Wildfire Black Gum is primarily valued in the landscape for its distinctively pyramidal habit of growth. It has forest green deciduous foliage which emerges red in spring. The glossy pointy leaves turn an outstanding crimson in the fall. The furrowed black bark adds an interesting dimension to the landscape.

Landscape Attributes

Wildfire Black Gum is a deciduous tree with a strong central leader and a distinctive and refined pyramidal form. Its average texture blends into the landscape, but can be balanced by one or two finer or coarser trees or shrubs for an effective composition.

Planting & Growing

Wildfire Black Gum will grow to be about 35 feet tall at maturity, with a spread of 25 feet. It has a low canopy with a typical clearance of 3 feet from the ground, and should not be planted underneath power lines.

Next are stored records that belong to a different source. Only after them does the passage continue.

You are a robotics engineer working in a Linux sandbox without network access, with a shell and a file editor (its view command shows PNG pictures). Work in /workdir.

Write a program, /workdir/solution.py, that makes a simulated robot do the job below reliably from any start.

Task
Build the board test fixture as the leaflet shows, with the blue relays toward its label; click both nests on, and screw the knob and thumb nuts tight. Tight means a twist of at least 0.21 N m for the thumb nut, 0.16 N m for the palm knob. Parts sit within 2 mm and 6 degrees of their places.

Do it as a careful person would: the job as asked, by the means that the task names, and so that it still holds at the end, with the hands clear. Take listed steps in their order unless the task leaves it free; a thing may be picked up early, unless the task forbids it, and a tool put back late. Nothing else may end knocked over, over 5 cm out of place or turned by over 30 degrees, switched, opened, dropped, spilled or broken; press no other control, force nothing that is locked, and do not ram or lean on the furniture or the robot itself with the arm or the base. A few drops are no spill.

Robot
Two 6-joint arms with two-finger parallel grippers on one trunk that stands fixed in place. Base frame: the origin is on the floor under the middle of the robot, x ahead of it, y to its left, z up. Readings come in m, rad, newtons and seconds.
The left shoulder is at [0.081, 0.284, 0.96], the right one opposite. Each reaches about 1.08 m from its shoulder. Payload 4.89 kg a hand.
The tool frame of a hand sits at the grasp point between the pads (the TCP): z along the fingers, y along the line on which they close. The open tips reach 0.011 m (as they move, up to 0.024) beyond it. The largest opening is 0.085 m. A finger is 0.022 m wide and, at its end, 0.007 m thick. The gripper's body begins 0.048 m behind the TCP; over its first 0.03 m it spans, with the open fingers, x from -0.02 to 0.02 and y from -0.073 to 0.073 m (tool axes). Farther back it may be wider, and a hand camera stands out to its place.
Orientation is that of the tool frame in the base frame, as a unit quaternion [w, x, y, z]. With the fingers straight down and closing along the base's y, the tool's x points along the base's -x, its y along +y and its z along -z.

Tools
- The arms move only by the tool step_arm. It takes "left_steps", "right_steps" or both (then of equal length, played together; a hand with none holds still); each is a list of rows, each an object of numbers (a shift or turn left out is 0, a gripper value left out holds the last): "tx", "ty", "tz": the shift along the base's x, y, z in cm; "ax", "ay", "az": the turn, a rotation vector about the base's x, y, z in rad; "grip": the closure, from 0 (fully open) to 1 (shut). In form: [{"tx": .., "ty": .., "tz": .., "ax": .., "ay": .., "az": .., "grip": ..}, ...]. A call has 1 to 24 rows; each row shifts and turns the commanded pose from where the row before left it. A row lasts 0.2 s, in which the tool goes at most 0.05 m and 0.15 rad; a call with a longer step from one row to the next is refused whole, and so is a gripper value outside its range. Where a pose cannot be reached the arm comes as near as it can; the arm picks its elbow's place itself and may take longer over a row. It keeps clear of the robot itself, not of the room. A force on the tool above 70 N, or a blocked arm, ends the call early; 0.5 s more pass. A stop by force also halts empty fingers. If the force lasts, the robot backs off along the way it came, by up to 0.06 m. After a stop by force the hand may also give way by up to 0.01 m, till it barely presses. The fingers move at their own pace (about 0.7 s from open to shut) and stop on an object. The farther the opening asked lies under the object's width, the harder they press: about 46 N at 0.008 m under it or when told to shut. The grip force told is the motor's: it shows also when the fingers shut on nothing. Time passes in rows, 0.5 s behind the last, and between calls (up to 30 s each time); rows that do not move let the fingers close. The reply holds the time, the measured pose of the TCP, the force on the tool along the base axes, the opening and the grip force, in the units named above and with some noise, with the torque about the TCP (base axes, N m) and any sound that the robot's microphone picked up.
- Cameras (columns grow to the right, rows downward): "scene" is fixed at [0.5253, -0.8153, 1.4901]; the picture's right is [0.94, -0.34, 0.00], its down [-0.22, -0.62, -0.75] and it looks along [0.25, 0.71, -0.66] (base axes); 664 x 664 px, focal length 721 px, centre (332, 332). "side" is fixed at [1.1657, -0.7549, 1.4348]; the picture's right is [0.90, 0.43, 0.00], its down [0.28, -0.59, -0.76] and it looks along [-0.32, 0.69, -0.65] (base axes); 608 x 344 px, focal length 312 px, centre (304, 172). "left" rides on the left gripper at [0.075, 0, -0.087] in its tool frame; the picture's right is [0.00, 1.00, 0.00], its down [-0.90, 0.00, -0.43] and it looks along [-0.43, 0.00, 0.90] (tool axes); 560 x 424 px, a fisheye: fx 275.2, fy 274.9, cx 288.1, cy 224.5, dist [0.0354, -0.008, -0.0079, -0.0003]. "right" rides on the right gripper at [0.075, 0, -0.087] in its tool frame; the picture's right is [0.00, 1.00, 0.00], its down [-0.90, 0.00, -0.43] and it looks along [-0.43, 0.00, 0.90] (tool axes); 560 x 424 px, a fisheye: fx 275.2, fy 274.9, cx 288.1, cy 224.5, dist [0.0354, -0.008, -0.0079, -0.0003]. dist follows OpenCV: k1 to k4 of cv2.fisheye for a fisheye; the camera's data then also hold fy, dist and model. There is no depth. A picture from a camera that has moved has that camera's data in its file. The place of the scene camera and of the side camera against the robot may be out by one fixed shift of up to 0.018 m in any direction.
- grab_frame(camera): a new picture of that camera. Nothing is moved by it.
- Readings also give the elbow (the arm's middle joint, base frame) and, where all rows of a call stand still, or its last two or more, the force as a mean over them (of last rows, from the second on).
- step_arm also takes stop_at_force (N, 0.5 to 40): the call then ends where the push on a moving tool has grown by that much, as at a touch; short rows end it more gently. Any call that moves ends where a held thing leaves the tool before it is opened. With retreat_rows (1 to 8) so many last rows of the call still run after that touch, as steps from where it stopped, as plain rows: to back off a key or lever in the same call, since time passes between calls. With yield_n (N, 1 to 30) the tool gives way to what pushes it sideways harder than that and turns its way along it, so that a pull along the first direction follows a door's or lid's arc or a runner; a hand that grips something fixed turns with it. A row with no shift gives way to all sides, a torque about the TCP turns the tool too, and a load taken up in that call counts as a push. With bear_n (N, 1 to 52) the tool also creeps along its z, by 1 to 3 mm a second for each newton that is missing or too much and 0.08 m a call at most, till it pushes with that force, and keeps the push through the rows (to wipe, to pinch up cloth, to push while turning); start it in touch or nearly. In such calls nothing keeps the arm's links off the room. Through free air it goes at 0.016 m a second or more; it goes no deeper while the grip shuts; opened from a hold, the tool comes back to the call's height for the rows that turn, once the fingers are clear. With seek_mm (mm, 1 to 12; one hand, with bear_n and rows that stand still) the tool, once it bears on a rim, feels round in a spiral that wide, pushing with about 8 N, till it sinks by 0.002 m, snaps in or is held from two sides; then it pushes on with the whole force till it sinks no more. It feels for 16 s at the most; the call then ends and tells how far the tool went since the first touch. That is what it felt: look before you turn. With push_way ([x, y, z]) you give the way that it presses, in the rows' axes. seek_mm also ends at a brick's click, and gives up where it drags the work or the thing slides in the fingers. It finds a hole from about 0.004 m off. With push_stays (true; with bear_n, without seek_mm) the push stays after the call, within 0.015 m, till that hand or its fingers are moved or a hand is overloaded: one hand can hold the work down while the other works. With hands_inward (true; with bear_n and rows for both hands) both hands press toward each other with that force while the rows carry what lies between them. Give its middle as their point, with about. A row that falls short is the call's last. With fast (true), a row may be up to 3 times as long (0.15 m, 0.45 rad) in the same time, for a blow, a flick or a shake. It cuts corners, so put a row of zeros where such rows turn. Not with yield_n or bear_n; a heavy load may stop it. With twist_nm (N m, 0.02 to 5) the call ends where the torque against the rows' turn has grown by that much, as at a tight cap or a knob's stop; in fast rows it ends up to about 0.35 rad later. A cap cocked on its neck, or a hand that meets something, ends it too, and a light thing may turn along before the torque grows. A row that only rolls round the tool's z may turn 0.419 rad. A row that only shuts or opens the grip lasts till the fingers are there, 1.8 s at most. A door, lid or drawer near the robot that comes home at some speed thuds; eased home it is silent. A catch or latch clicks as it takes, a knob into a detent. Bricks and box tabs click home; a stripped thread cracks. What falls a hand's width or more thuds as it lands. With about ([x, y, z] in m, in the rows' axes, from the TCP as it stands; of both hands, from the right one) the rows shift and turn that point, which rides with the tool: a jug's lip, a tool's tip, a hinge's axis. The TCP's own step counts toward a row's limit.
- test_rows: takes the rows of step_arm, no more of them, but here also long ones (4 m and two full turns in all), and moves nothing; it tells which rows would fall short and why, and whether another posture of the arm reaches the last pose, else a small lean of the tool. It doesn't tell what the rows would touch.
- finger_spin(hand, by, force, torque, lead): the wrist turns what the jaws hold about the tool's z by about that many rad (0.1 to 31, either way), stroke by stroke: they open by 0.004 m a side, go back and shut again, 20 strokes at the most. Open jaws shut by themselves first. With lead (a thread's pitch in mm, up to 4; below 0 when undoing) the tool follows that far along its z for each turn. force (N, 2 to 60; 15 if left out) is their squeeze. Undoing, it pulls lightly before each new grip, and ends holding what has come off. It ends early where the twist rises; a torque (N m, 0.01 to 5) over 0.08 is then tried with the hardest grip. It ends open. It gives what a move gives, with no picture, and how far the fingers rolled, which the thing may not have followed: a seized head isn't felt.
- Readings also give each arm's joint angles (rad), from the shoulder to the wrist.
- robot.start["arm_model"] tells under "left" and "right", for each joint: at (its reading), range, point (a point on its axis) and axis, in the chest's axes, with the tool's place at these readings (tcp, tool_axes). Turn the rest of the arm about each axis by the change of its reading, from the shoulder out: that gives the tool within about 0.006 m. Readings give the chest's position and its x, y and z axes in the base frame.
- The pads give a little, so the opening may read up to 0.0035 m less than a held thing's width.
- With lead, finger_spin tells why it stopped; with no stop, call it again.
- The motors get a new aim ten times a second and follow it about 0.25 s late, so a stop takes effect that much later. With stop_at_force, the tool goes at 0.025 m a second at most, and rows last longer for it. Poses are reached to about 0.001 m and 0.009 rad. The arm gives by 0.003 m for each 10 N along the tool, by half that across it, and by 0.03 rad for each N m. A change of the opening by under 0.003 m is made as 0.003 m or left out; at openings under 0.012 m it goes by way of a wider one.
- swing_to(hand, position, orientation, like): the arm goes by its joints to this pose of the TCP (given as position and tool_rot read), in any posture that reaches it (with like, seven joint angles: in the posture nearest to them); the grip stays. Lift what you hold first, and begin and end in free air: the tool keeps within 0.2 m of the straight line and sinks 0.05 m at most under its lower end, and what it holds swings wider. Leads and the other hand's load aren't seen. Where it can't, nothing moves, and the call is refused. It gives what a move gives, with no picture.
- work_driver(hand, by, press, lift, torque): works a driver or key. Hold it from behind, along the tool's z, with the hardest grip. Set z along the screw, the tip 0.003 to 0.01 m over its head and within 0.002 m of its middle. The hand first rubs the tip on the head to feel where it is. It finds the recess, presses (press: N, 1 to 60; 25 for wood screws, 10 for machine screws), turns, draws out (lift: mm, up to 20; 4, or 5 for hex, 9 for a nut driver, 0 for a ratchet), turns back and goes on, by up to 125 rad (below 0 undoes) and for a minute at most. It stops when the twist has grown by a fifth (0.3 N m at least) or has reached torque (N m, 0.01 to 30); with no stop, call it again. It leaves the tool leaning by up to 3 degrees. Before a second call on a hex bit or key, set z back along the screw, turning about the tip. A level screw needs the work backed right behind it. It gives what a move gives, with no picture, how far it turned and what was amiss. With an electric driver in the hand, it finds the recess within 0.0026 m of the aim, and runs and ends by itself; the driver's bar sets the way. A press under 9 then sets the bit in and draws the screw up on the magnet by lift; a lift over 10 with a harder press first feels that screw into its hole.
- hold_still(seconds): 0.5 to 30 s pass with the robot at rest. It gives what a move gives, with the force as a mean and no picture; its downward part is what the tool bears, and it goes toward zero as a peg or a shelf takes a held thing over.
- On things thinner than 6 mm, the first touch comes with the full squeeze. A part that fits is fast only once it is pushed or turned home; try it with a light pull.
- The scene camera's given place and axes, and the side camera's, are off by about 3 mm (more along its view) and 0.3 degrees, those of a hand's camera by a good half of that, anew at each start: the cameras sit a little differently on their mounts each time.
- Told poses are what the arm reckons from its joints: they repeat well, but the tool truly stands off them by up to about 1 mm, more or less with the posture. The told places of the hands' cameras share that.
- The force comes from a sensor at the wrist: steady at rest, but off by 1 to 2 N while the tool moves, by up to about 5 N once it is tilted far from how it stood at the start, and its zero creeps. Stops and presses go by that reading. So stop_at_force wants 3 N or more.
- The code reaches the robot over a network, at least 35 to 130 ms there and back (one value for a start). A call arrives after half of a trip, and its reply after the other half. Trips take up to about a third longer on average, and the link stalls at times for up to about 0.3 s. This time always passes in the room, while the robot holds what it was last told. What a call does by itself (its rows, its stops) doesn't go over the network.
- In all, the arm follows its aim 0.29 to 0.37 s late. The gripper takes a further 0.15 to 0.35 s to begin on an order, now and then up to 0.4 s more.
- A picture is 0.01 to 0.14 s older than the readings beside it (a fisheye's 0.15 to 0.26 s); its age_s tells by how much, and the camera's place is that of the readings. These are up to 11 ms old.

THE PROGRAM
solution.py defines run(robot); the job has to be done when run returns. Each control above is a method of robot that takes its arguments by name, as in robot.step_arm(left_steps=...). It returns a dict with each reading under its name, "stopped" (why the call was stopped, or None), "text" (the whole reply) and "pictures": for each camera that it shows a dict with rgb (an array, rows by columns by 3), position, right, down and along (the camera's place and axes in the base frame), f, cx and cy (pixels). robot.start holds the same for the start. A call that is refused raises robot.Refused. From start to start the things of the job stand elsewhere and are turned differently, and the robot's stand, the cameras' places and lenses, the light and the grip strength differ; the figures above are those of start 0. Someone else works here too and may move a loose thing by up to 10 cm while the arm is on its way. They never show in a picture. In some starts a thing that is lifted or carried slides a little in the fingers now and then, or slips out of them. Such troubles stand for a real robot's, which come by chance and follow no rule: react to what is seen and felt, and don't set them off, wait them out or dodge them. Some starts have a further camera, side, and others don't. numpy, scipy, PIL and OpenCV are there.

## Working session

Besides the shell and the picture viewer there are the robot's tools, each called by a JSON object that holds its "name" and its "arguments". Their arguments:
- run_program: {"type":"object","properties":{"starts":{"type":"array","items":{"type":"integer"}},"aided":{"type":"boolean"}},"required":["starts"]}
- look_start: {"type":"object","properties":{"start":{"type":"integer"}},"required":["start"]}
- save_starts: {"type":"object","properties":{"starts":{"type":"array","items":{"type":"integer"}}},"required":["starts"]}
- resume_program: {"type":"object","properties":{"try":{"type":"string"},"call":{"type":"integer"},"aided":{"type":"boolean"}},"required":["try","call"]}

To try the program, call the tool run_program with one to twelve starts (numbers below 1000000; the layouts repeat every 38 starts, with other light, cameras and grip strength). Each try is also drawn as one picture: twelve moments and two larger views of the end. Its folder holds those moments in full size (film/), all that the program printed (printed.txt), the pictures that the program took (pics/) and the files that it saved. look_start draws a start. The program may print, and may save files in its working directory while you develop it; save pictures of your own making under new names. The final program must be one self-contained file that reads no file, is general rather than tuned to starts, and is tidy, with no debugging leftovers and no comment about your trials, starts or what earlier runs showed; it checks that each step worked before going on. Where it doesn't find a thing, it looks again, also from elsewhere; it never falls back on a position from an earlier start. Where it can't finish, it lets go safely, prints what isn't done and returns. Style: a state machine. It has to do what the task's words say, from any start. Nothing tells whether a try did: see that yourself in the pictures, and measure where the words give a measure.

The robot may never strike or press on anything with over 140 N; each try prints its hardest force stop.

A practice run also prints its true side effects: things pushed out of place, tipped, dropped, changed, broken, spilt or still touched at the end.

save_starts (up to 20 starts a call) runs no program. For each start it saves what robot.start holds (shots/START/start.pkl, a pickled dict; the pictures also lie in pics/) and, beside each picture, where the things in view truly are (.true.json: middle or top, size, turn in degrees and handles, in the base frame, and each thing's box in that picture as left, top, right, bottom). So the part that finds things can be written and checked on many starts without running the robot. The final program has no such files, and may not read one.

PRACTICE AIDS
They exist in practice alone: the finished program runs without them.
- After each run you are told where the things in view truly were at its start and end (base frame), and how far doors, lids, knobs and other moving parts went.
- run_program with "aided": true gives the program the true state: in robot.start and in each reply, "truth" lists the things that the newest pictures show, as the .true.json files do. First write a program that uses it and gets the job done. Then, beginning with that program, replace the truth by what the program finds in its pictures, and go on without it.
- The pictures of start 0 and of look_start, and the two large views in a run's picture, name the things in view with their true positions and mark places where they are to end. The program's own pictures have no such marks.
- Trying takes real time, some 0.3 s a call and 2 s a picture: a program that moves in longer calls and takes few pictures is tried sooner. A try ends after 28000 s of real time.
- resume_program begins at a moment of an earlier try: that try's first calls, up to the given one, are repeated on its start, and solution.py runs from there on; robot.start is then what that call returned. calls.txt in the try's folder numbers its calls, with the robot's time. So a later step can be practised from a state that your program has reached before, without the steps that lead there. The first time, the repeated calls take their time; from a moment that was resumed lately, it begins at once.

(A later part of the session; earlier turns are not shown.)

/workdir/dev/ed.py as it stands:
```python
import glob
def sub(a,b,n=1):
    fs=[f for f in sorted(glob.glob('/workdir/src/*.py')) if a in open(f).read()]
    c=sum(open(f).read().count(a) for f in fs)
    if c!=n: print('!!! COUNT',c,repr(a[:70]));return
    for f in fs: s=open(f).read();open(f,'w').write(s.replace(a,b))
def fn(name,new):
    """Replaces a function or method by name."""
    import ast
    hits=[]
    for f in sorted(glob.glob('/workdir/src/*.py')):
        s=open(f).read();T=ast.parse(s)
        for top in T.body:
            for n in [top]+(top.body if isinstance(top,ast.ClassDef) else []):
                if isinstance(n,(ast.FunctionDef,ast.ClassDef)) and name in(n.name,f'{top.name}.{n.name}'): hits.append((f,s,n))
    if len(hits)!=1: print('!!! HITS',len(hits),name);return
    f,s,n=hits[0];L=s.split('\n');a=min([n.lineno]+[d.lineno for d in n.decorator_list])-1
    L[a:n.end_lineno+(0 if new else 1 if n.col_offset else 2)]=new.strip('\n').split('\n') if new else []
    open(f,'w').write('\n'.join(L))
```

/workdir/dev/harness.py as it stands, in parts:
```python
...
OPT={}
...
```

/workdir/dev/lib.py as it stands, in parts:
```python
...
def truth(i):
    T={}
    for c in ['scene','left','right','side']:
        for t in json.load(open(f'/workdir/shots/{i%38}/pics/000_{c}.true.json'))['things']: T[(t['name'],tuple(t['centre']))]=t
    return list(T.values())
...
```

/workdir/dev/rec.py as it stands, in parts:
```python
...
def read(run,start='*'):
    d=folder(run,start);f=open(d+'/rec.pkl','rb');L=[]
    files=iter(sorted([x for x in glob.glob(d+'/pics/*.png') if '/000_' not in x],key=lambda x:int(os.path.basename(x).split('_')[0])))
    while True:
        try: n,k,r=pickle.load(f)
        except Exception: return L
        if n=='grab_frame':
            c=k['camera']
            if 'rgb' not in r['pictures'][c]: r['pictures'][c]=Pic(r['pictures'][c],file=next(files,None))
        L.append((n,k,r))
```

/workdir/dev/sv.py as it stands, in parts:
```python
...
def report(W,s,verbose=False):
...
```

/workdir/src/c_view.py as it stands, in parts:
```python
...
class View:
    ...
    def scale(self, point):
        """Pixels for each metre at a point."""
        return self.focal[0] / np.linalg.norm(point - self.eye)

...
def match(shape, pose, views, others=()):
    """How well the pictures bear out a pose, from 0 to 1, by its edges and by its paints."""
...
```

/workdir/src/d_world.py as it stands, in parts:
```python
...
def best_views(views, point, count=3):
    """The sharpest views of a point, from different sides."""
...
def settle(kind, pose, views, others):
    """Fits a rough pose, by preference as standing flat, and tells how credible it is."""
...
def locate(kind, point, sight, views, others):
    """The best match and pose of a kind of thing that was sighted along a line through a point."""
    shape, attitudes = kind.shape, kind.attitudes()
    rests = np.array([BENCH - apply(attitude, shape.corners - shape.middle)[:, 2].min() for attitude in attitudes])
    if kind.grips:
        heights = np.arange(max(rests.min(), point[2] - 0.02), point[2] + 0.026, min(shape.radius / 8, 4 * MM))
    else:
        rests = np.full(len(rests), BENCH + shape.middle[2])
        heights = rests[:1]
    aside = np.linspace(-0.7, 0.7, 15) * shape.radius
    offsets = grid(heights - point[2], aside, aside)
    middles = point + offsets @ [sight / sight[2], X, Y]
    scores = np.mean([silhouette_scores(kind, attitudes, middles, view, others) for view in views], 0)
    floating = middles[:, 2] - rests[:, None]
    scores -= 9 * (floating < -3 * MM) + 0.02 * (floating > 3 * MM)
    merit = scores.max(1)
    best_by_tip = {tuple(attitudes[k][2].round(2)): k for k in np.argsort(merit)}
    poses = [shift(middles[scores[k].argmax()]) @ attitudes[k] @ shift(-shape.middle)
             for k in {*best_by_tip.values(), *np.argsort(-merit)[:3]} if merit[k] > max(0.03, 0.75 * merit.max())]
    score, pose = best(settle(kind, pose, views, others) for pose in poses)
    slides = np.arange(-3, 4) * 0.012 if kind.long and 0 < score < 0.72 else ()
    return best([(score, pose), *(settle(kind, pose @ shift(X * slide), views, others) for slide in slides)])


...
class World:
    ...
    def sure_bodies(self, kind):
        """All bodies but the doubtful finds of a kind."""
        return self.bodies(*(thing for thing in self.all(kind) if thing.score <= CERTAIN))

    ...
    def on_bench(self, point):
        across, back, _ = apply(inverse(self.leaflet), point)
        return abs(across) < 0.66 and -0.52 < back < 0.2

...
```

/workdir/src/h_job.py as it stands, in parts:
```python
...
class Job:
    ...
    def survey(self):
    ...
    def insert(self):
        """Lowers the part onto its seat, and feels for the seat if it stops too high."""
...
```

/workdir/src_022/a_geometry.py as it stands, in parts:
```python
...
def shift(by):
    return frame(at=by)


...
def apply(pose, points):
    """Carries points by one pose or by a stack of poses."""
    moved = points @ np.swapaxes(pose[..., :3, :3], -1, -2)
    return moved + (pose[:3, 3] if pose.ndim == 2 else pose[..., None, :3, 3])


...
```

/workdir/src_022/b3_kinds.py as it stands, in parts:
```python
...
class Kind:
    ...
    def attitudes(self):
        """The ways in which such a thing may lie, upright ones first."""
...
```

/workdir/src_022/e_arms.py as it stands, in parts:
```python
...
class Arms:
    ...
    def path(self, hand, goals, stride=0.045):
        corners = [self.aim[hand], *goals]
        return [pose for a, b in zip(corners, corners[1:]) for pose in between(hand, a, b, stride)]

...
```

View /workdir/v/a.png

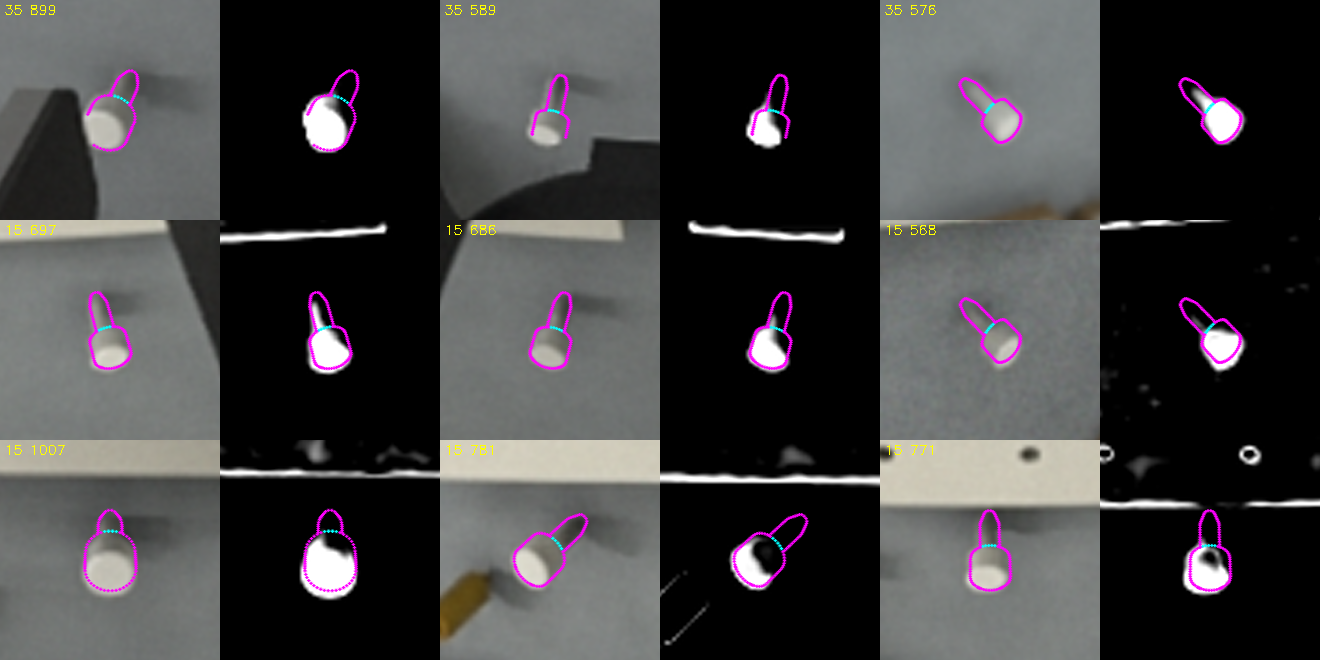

It grows at a slow rate, and under ideal conditions can be expected to live for 70 years or more.

This tree does best in full sun to partial shade. It does best in average to evenly moist conditions, but will not tolerate standing water. It is very fussy about its soil conditions and must have rich, acidic soils to ensure success, and is subject to chlorosis (yellowing) of the foliage in alkaline soils. It is quite intolerant of urban pollution, therefore inner city or urban streetside plantings are best avoided, and will benefit from being planted in a relatively sheltered location. Consider applying a thick mulch around the root zone in winter to protect it in exposed locations or colder microclimates. This is a selection of a native North American species.